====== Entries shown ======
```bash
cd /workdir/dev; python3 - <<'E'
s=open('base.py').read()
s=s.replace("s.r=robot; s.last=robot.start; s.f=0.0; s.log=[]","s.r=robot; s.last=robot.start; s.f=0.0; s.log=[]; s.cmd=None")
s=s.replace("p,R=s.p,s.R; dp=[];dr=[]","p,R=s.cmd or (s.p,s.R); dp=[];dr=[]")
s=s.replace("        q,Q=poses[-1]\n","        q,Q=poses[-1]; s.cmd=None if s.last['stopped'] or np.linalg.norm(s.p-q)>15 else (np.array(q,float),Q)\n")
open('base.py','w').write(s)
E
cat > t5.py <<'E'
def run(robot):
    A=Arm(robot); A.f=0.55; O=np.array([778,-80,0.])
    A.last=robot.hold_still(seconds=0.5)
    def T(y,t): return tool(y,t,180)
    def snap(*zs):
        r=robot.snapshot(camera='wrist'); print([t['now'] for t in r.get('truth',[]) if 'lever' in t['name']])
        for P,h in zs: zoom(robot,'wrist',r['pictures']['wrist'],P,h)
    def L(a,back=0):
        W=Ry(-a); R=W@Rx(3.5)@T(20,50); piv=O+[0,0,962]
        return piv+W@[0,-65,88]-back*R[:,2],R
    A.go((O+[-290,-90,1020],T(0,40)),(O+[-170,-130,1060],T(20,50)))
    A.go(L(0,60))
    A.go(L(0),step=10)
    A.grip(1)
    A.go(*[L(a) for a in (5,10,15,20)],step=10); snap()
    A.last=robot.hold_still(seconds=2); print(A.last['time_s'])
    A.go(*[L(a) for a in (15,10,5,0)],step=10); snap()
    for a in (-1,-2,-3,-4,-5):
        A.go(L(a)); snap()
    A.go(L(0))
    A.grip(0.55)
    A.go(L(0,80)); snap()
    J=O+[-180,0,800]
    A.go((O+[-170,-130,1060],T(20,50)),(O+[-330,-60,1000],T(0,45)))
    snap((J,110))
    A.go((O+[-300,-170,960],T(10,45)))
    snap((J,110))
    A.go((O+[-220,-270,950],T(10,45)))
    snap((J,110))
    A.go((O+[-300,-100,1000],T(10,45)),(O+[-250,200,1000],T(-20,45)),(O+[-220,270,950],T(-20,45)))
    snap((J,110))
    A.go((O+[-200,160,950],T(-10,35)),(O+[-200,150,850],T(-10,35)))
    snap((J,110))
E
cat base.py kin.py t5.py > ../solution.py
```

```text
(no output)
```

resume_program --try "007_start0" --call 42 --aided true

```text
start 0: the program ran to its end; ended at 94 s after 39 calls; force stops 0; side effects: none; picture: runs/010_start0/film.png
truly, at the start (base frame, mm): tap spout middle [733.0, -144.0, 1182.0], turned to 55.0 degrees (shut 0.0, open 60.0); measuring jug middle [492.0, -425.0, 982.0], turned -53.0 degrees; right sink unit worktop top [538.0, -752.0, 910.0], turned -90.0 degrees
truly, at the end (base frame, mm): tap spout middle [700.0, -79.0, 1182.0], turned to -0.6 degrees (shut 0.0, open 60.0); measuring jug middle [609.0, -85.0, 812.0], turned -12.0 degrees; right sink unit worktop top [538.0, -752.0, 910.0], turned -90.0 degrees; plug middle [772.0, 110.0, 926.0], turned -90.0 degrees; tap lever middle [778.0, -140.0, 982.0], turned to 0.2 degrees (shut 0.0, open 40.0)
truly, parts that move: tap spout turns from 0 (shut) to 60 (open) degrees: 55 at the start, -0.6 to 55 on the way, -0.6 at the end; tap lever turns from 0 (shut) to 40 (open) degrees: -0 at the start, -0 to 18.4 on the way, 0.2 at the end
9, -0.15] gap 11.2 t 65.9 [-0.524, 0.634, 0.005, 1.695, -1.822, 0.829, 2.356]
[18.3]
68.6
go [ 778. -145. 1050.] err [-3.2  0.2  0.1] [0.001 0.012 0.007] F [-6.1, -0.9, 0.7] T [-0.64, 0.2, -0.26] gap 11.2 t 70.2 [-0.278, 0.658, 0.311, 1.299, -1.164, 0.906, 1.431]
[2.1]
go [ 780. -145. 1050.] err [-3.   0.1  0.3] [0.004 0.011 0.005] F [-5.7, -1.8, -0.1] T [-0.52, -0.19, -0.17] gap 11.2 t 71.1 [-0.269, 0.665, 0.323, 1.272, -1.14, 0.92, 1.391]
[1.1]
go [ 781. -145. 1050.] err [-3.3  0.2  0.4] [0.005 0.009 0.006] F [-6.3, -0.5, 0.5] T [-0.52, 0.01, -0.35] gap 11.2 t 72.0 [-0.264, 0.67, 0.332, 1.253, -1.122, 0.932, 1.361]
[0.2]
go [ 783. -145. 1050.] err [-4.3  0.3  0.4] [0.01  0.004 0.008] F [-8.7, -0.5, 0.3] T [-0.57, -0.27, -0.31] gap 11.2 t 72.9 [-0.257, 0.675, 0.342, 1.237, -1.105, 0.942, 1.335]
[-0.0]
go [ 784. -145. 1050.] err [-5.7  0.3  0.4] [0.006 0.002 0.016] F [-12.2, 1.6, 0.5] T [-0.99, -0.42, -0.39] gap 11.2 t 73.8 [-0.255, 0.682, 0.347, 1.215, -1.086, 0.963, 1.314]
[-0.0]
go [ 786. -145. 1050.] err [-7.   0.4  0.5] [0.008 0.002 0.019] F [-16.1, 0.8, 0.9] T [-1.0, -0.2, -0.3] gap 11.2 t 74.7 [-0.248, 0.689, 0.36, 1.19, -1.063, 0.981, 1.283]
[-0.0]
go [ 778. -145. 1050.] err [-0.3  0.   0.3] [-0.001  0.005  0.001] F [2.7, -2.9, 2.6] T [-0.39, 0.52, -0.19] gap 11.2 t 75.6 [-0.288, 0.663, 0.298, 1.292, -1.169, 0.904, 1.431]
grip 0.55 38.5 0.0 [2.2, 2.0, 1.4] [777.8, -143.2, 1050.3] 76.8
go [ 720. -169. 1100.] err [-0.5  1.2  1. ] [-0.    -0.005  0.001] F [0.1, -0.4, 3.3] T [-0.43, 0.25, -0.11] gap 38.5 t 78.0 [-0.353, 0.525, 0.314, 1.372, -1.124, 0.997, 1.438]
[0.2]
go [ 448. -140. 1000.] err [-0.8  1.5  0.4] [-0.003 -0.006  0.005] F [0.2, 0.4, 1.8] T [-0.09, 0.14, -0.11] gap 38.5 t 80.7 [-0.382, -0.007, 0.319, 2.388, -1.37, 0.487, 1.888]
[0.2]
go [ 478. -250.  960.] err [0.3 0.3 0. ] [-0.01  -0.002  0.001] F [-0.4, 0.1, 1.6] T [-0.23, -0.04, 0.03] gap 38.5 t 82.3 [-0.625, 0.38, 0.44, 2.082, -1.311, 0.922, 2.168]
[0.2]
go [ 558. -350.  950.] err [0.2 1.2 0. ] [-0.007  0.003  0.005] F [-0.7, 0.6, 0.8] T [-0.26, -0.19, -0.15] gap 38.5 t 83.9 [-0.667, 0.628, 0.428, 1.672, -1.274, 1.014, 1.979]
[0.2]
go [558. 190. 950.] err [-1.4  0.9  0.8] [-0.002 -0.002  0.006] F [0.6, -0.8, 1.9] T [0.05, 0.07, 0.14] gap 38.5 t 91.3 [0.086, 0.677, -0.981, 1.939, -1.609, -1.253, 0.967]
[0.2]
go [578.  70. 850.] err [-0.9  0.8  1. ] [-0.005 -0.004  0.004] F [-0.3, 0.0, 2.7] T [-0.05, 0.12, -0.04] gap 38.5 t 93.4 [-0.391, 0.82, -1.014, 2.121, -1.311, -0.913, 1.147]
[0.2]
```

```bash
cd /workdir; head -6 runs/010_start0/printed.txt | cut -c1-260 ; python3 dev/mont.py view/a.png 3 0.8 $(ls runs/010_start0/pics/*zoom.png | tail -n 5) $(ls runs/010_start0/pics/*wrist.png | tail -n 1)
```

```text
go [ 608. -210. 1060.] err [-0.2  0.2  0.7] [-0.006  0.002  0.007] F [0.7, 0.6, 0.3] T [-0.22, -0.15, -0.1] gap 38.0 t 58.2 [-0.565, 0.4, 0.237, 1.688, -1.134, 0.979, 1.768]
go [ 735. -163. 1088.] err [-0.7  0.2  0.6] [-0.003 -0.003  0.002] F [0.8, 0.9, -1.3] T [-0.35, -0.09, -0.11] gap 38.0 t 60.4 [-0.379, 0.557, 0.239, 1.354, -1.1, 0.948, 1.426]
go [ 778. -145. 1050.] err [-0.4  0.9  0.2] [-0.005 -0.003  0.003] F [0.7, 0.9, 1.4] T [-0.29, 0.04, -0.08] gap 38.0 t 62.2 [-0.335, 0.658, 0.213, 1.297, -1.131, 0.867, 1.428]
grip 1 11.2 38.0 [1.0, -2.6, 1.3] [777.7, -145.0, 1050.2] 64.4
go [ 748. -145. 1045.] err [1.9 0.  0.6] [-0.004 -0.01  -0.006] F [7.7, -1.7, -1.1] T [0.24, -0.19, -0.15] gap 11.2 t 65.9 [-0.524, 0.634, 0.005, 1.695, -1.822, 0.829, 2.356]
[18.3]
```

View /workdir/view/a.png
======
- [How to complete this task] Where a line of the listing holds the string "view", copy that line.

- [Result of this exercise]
cd /workdir; head -6 runs/010_start0/printed.txt | cut -c1-260 ; python3 dev/mont.py view/a.png 3 0.8 $(ls runs/010_start0/pics/*zoom.png | tail -n 5) $(ls runs/010_start0/pics/*wrist.png | tail -n 1)
View /workdir/view/a.png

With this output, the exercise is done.